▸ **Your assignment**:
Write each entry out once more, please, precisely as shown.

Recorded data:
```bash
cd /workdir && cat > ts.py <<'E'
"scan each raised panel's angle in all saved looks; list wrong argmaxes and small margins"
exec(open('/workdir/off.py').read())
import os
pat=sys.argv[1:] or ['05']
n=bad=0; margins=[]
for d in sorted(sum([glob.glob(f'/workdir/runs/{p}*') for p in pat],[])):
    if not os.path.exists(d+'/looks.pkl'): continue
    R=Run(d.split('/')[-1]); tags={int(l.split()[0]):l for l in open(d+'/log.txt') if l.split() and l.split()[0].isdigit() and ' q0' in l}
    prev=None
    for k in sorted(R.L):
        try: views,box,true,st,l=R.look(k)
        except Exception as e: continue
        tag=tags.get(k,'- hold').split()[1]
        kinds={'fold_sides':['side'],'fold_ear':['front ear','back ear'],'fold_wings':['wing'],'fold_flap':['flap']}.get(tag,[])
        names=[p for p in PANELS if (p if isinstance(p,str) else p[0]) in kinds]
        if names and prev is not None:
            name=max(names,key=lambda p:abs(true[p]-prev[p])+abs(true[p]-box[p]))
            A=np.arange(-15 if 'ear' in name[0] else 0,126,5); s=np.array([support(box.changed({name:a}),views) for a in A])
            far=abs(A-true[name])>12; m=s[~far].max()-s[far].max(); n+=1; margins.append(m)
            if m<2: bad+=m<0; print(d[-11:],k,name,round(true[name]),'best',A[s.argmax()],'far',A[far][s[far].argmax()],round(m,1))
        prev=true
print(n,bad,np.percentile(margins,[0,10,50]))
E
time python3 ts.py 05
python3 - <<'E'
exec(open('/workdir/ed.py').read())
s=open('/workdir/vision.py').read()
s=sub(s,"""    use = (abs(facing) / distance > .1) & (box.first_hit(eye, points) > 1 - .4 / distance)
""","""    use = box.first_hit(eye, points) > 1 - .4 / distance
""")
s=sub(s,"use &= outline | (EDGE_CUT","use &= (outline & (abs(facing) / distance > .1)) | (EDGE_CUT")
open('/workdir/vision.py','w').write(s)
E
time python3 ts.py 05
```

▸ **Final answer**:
```bash
cd /workdir && cat > ts.py <<'E'
"scan each raised panel's angle in all saved looks; list wrong argmaxes and small margins"
exec(open('/workdir/off.py').read())
import os
pat=sys.argv[1:] or ['05']
n=bad=0; margins=[]
for d in sorted(sum([glob.glob(f'/workdir/runs/{p}*') for p in pat],[])):
    if not os.path.exists(d+'/looks.pkl'): continue
    R=Run(d.split('/')[-1]); tags={int(l.split()[0]):l for l in open(d+'/log.txt') if l.split() and l.split()[0].isdigit() and ' q0' in l}
    prev=None
    for k in sorted(R.L):
        try: views,box,true,st,l=R.look(k)
        except Exception as e: continue
        tag=tags.get(k,'- hold').split()[1]
        kinds={'fold_sides':['side'],'fold_ear':['front ear','back ear'],'fold_wings':['wing'],'fold_flap':['flap']}.get(tag,[])
        names=[p for p in PANELS if (p if isinstance(p,str) else p[0]) in kinds]
        if names and prev is not None:
            name=max(names,key=lambda p:abs(true[p]-prev[p])+abs(true[p]-box[p]))
            A=np.arange(-15 if 'ear' in name[0] else 0,126,5); s=np.array([support(box.changed({name:a}),views) for a in A])
            far=abs(A-true[name])>12; m=s[~far].max()-s[far].max(); n+=1; margins.append(m)
            if m<2: bad+=m<0; print(d[-11:],k,name,round(true[name]),'best',A[s.argmax()],'far',A[far][s[far].argmax()],round(m,1))
        prev=true
print(n,bad,np.percentile(margins,[0,10,50]))
E
time python3 ts.py 05
python3 - <<'E'
exec(open('/workdir/ed.py').read())
s=open('/workdir/vision.py').read()
s=sub(s,"""    use = (abs(facing) / distance > .1) & (box.first_hit(eye, points) > 1 - .4 / distance)
""","""    use = box.first_hit(eye, points) > 1 - .4 / distance
""")
s=sub(s,"use &= outline | (EDGE_CUT","use &= (outline & (abs(facing) / distance > .1)) | (EDGE_CUT")
open('/workdir/vision.py','w').write(s)
E
time python3 ts.py 05
```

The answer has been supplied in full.